Six Startup Sectors Likely To Define The Post-Pandemic Era
Dakota Murphey

The Covid-19 pandemic has changed industries forever. Almost no business has been untouched over the period, and while many have struggled and had to find ways to adapt, others have offered incredible opportunities for new startups to thrive and grow.

These sectors now look likely to be extremely important in the post-pandemic world, as both businesses and consumers adapt to the changed landscape. Here we take a look at six of the sectors that define the post-pandemic era.


There has been a huge uptake in fintech products over the course of the pandemic, as both customers and businesses have embraced digital solutions. New laws and regulations surrounding fintech products have actually made things even easier for companies looking to roll out new technologies in the sector.

Solutions such as spend management software Spendesk and cost spreading solution Klarna have seen a huge uptake through the pandemic. They aren’t alone - many fintech brands are finding their way into the public consciousness in a change to the finance industry that hasn’t been seen in years.

Coworking and managed office space

Many businesses found that the pandemic actually opened their eyes to the possibilities regarding remote working. Businesses that hadn’t previously considered remote work a possibility discovered that it actually has many benefits. This is especially true for small businesses, who may find that the costs saved from needing less office space are especially helpful.
However, on the other side of this issue is the fact that some workers feel more isolated at home, and prefer an office environment to work in. This is why there has been such a rise in the popularity of coworking spaces. If there is no business office, using a coworking space can provide some of the same atmosphere. So much so that coworking is set to increase by 158% by 2024.

Remote worker recruitment

Another issue hanging over the post-pandemic era is the fact that so many people are looking to work remotely. Indeed, it’s not just employees that see the benefits in remote work, many employers are also interested.

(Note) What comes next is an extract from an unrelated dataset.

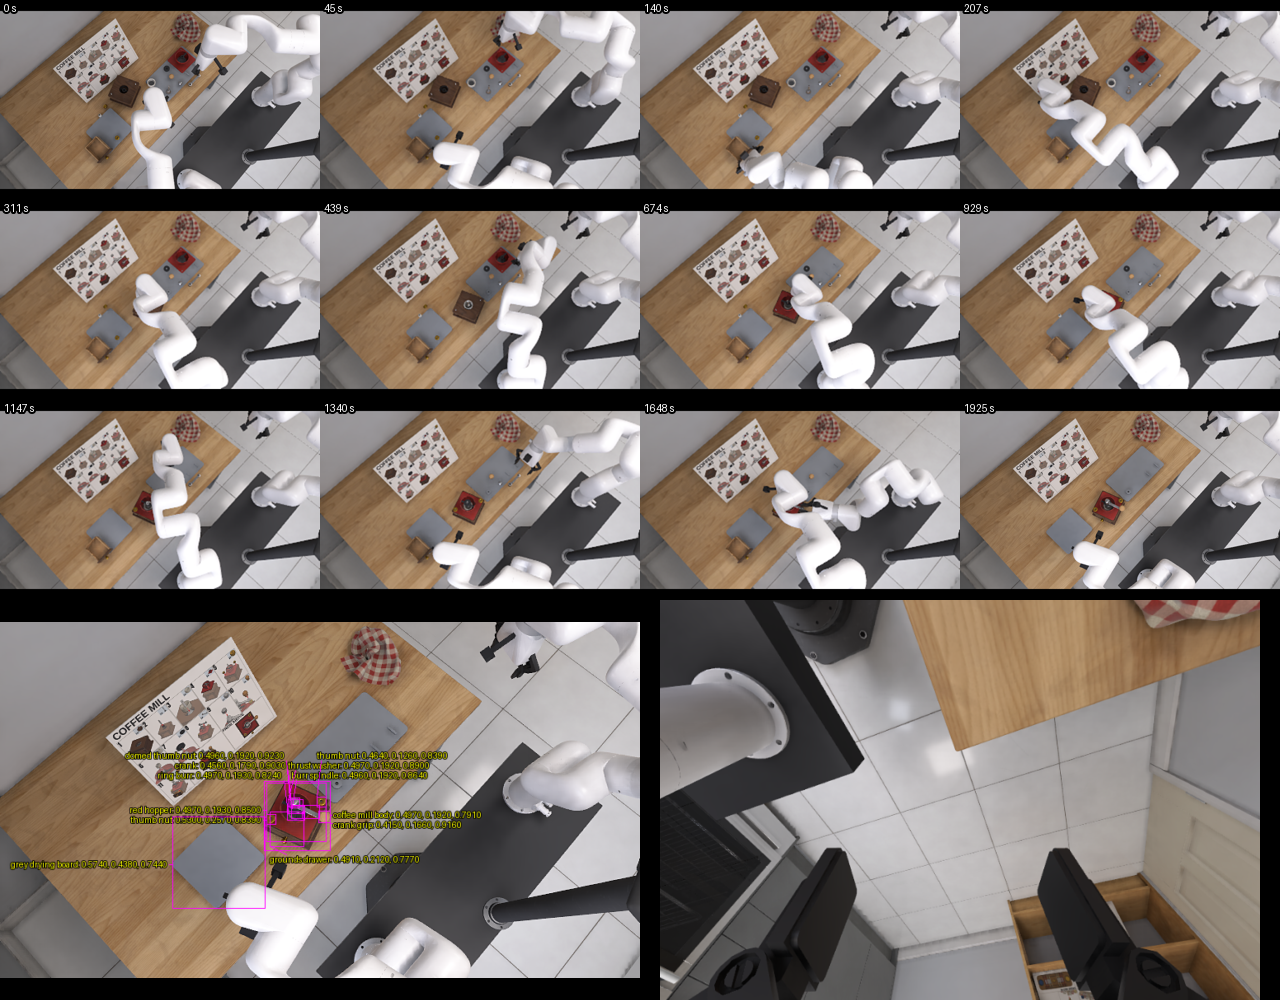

“For businesses, hiring remote staff can help to cut costs such as equipment or office costs,” explains Evie Jenkins of ClearHub “in fact, the savings can be so vast that some businesses have opted to work entirely remotely, enabling them to cut these costs entirely.Hiring remotely also enables companies to expand their talent pool considerably, as you’re not restricted to candidates who live within a set distance of the office.”

The recruitment of specific remote staff and contractors is set to become increasingly important, and businesses are likely to need the help of specialist agencies to fill their roles.

Cloud tech

The rise of remote working has had a knock-on effect that has pushed the need for cloud computing solutions. Whether they are in the form of remote working platforms, HR SaaS, or video conferencing software, cloud innovation and adoption has soared. Indeed, worldwide spending on the cloud is forecast to rise to £304.9 billion this year.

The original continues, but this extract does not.